Over the years the hunting changed, hunter numbers went down to around 850,000 now while deer numbers went up. My family started hunting in the 70’s under the old rules listed above but by the time I started in 2004 they had changed. The rifle season became two weeks of buck and doe hunting, doe tags were more plentiful and everybody could get at least one and many times a second as well. They also added antler restrictions requiring 3 points or more one one antler, this has lead to more and larger bucks and increased the emphasis on bigger deer.
During this time the deer population was also seeing a shift. In the northern part of the state all the timber from the last big logging boom grew into standing timber that held far less deer than the old clear cuts which lead to a major decrease in the population there. Additionally deer had started appearing in the south east where much of the states population lives. With the much more fractured properties in the southeast archery was the only way to hunt them.
This has lead to a large increase in archery and subsequently a reduction in hunting camps as people chose to hunt closer to home rather than travel several hours to hunt in the big woods. It has also turned it into a much more solo endeavor, more hunters than ever are hunting by themselves or with only their immediate family since they are hunting out of their house on a small piece of property. There has also been an increase in the interest of public land hunting where guys go out with the sole intent of getting a mature buck on public land which is again a generally solo endeavor. Overall it seems like hunters are becoming better woodsman at the expense of those old multigenerational camps.
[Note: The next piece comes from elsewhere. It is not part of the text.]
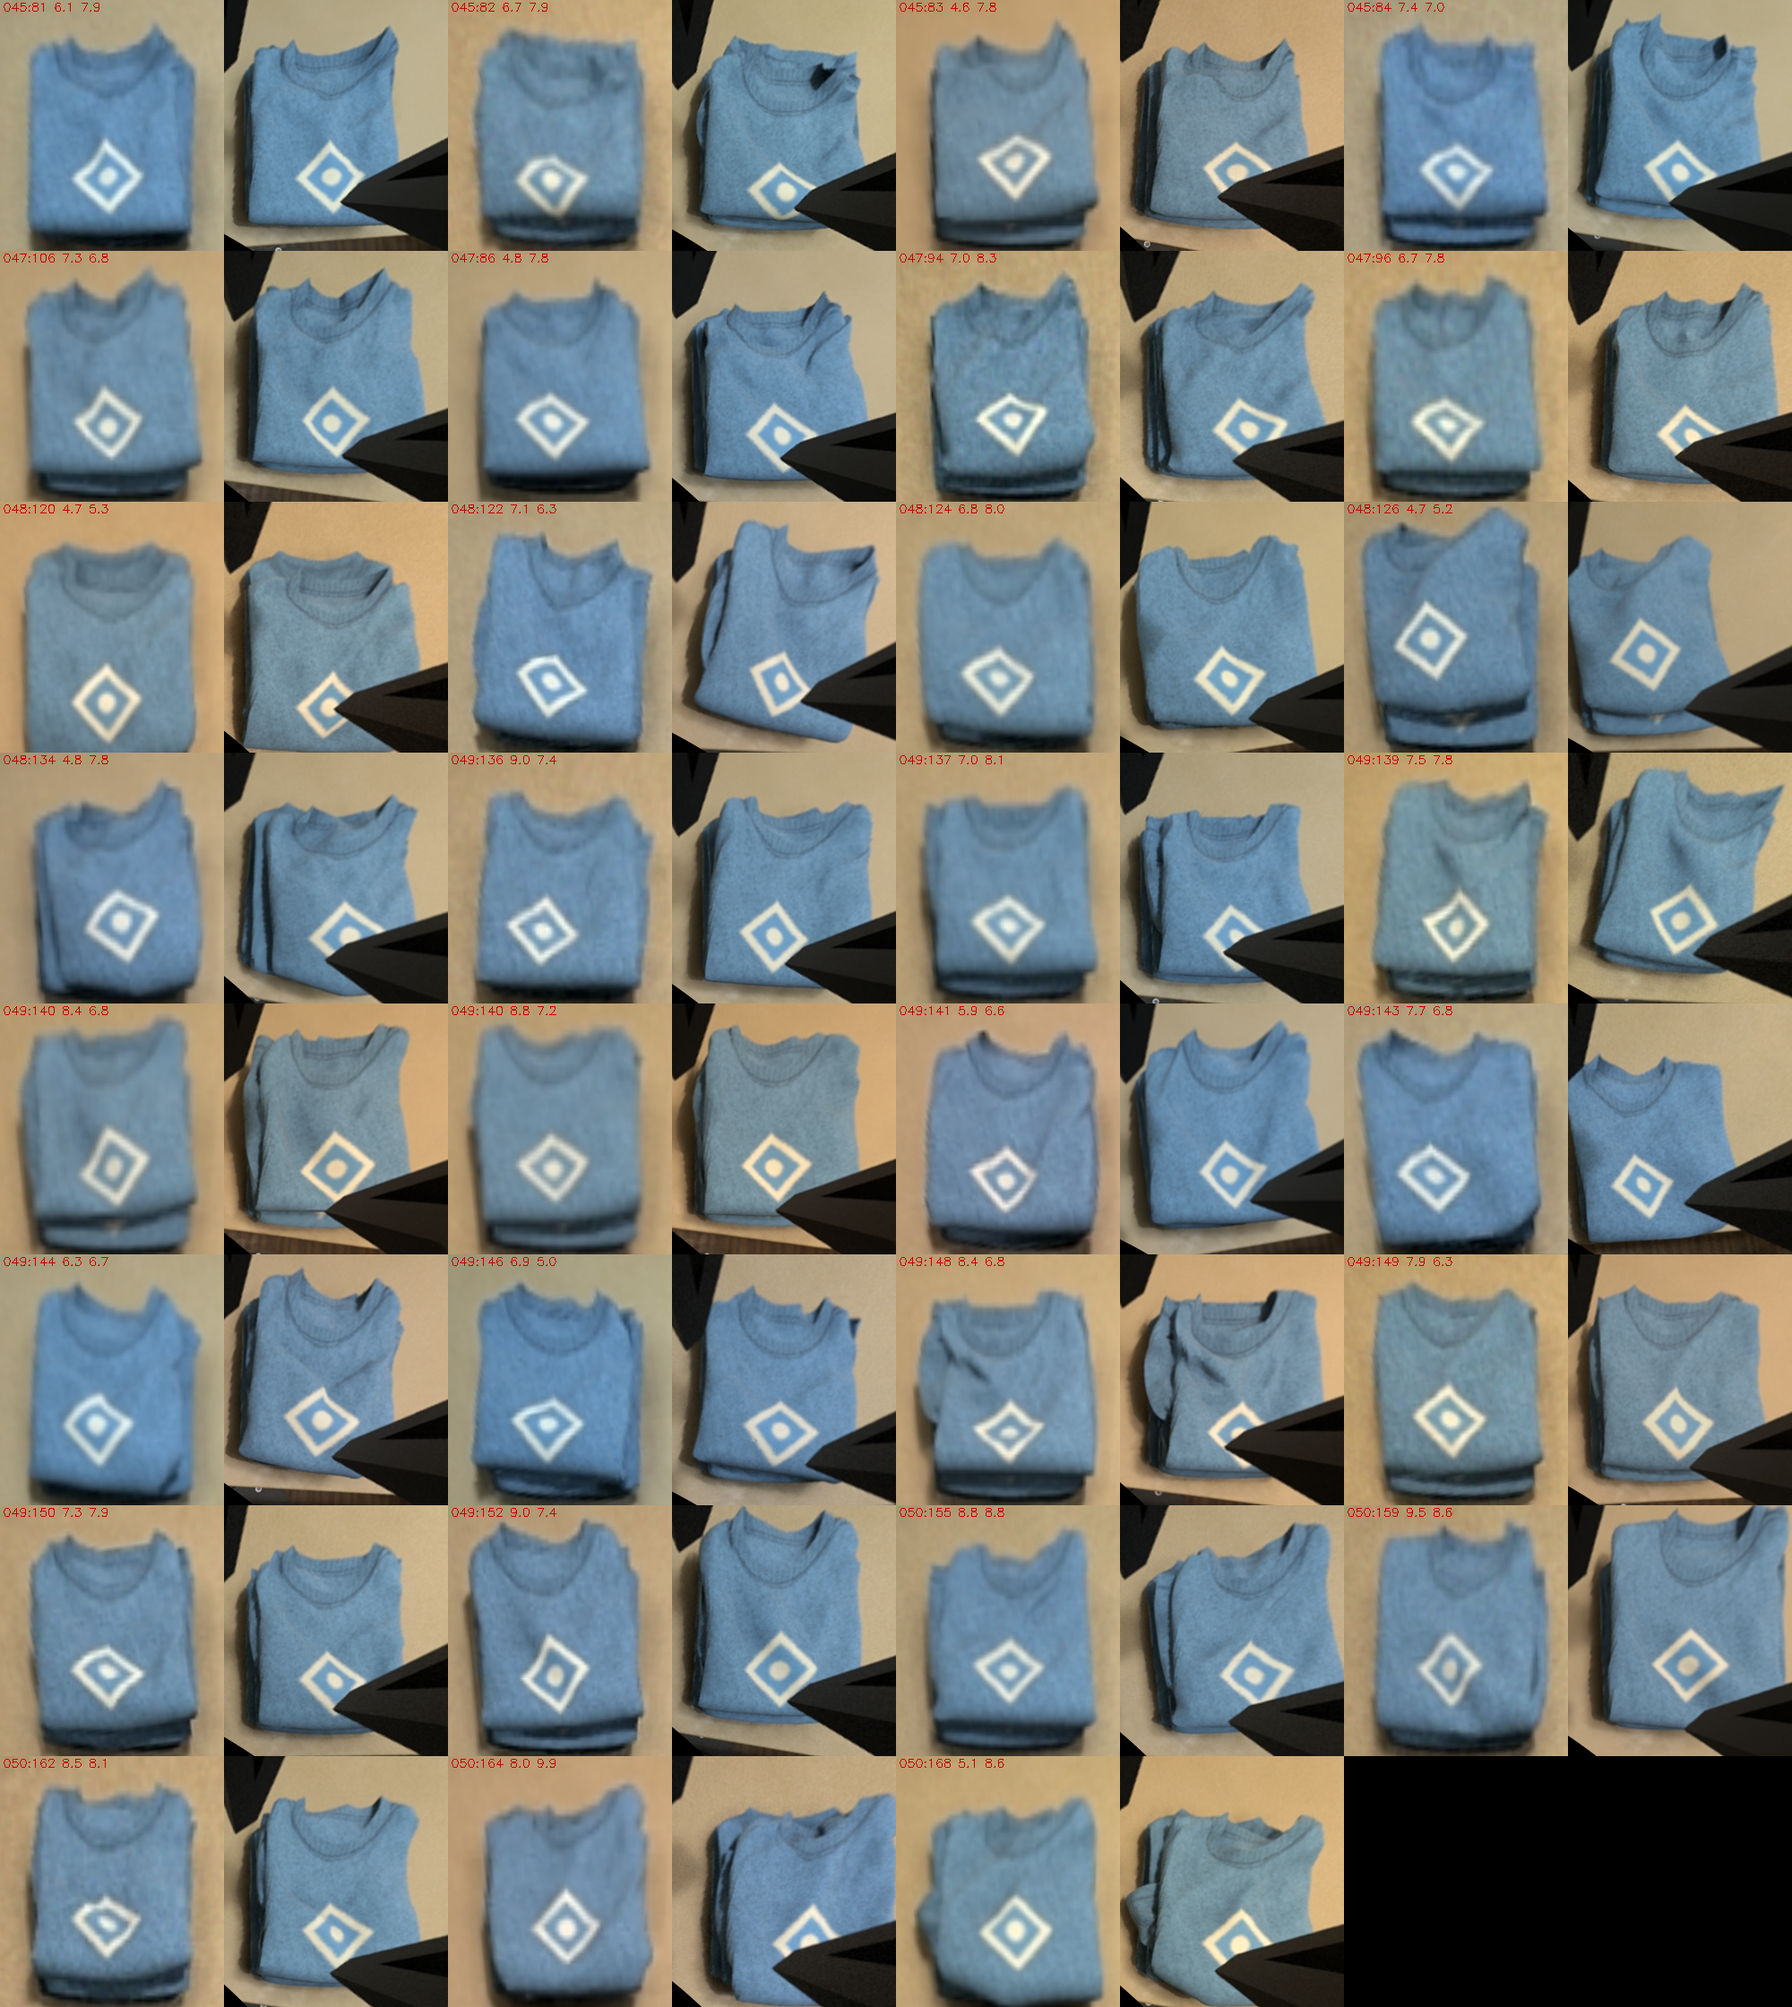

While many hunters have ditched camps in order to hunt locally our hunting camp has been traveling several hours hunting the same area in the south central part of the state for over 40 years now. We are currently down to two generations as the oldest members who started the group have past away while us in the younger generation have not yet had kids.
Our camp make up has also shifted, the original group was three families with the father, sons and grandsons. One family has stoped hunting entirely, the other has the father and one son who only hunts once a year. The rest is my family consisting of my Dad, Brother and myself, we have additionally expanded the group by bringing in some of our friends to hunt with us. We also expanded on what seasons we hunt, before they would hunt a weekend of archery, a weekend of small game then rifle season. Now some of us hunt almost every weekend in archery, we have a full weekend for the early muzzleloader season, then we hunt every weekend of rifle with everyone coming up for the opener and a mix for the last two weekends.
Overall it seems like hunting culture is changing and in some cases it’s better but in others it is definitely worse.